Humidity deserves particular attention. The body cools itself through sweat evaporation, and evaporation becomes less efficient as humidity rises. In humid conditions, the ambient temperature can be well below what would normally be considered dangerous, but the effective heat stress on the body is far higher. A 28-degree day with 80 percent humidity imposes meaningfully greater physiological strain than a 32-degree day with 30 percent humidity. Event medical planning that relies on temperature alone, without accounting for humidity, is working from an incomplete picture.
This matters acutely in the Canadian context and across much of the northern United States, where summer humidity levels in Ontario, Quebec, and the Great Lakes region regularly produce heat index values that exceed ambient temperature by a significant margin.
What Organizers Can Do Differently
The practical implication is not that outdoor summer events are too dangerous to run. It is that the medical plan needs to reflect the actual risk, not the assumed risk.

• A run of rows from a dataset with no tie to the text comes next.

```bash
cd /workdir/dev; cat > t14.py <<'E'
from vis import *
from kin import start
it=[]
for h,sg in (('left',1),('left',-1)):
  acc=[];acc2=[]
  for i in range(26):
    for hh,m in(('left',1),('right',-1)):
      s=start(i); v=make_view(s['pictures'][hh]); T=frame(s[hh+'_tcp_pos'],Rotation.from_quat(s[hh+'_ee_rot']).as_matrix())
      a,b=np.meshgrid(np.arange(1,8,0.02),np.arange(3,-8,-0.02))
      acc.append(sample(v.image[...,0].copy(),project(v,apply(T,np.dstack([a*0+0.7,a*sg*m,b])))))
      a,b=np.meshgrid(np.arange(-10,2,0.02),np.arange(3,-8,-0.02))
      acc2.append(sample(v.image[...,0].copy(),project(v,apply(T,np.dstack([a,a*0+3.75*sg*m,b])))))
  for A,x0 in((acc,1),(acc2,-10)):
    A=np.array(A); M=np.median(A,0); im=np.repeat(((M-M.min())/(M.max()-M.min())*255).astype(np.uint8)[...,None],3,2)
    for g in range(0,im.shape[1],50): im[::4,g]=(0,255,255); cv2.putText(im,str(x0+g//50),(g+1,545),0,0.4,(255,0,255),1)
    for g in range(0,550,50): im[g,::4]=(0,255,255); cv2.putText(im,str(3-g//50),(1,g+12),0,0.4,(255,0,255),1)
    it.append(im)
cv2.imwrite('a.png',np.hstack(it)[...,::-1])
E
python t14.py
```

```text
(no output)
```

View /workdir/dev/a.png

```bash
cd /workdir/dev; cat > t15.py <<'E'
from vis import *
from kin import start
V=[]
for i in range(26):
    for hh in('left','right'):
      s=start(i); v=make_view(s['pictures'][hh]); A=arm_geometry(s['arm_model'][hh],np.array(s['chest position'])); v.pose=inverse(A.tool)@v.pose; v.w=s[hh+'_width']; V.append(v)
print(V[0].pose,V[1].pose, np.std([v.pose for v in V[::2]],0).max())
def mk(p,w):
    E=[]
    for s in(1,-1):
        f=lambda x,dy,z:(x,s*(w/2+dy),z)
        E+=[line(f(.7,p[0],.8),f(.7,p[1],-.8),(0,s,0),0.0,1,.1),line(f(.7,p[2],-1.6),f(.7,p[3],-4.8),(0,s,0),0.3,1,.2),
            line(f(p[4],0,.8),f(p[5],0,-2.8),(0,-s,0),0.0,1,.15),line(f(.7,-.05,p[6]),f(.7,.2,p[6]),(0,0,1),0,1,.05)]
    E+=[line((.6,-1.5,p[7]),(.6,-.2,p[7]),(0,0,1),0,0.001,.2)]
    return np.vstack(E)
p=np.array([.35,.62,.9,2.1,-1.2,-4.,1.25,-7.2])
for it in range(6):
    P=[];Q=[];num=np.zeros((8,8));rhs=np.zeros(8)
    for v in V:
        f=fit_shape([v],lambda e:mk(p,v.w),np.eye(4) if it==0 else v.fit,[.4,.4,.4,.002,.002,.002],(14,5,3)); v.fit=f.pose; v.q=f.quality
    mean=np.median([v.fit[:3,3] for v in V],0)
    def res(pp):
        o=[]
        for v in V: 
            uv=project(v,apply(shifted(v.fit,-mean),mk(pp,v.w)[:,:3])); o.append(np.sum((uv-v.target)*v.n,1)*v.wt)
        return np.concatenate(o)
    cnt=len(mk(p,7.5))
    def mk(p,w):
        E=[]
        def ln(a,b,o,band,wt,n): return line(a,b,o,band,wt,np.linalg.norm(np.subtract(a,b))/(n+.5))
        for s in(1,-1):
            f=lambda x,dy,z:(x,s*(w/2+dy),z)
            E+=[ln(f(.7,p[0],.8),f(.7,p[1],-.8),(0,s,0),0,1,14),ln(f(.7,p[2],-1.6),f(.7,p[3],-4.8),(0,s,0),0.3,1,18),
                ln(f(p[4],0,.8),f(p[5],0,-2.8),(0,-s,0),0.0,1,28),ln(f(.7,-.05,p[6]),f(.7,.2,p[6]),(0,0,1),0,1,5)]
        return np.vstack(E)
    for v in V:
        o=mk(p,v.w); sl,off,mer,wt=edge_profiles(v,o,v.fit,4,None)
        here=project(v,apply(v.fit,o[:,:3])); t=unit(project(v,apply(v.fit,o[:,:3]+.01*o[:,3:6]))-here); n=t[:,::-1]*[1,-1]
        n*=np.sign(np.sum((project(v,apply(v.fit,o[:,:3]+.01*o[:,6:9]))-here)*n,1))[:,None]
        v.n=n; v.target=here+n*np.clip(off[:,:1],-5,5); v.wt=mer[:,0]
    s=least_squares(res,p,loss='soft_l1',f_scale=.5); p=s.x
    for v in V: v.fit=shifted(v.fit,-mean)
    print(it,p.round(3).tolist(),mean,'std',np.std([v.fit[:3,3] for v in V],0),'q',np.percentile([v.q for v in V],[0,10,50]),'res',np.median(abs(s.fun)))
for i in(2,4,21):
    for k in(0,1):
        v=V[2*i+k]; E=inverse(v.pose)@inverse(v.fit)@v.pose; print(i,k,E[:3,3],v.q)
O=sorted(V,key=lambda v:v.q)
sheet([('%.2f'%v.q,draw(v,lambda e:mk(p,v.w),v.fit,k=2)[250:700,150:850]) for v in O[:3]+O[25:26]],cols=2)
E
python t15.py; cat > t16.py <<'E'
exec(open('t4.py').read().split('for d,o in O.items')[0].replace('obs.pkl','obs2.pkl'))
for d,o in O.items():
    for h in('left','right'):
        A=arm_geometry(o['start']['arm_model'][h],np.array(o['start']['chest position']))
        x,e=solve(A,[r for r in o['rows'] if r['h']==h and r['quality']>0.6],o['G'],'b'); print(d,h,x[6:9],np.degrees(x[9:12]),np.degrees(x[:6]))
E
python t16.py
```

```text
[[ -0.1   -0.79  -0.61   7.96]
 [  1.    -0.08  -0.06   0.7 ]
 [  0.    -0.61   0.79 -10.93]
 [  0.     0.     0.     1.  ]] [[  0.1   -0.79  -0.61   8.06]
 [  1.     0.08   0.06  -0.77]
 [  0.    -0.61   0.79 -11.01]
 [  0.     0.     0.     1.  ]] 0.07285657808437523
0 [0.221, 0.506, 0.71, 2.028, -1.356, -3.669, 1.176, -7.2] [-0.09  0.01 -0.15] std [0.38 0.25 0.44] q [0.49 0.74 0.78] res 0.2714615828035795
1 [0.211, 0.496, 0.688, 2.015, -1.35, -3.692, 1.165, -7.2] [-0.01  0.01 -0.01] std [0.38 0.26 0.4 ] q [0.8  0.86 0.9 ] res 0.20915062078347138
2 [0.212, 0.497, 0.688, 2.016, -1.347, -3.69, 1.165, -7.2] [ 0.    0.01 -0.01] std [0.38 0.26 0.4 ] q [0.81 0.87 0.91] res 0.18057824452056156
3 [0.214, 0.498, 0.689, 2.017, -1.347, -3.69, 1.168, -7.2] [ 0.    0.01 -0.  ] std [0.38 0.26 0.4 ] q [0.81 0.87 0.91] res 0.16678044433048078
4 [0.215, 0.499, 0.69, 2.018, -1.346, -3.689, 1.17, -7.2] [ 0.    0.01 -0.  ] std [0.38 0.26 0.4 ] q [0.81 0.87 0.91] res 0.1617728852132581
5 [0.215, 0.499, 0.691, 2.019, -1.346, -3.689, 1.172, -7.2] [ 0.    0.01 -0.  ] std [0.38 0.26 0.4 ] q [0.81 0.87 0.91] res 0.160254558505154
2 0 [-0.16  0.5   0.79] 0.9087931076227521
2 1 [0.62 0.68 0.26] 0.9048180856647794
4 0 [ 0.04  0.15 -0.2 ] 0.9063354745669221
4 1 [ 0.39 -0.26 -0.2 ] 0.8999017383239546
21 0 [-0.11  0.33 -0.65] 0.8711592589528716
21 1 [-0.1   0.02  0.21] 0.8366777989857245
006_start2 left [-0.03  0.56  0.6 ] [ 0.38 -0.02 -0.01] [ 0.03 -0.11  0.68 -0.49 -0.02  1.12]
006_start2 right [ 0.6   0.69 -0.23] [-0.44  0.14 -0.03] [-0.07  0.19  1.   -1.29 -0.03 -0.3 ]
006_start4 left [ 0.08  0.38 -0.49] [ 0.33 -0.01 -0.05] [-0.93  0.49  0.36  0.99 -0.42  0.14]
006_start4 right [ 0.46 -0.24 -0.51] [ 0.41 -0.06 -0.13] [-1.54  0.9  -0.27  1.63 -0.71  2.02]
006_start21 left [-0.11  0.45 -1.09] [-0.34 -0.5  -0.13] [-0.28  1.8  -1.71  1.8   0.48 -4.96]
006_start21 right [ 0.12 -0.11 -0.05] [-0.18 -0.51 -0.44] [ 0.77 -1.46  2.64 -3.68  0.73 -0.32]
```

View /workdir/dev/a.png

That means having personnel on-site who are trained to recognize heat illness in its early stages, before it becomes obvious. It means having cooling equipment available, including cold water and the means to apply it effectively, not just ice packs or misting fans. It means establishing clear thresholds for when to intervene and a protocol that does not require a participant to ask for help before receiving it. And it means monitoring conditions throughout the event, not just at the start, since heat stress is cumulative and conditions change.
The evidence is consistent that rapid recognition and cooling dramatically improves outcomes in exertional heat stroke. The events where that happens reliably are the ones where someone planned for it.
The Aventry Journal is published by Aventry Medical. Articles represent editorial perspectives on event safety and are intended to inform practice, not to constitute medical or legal advice.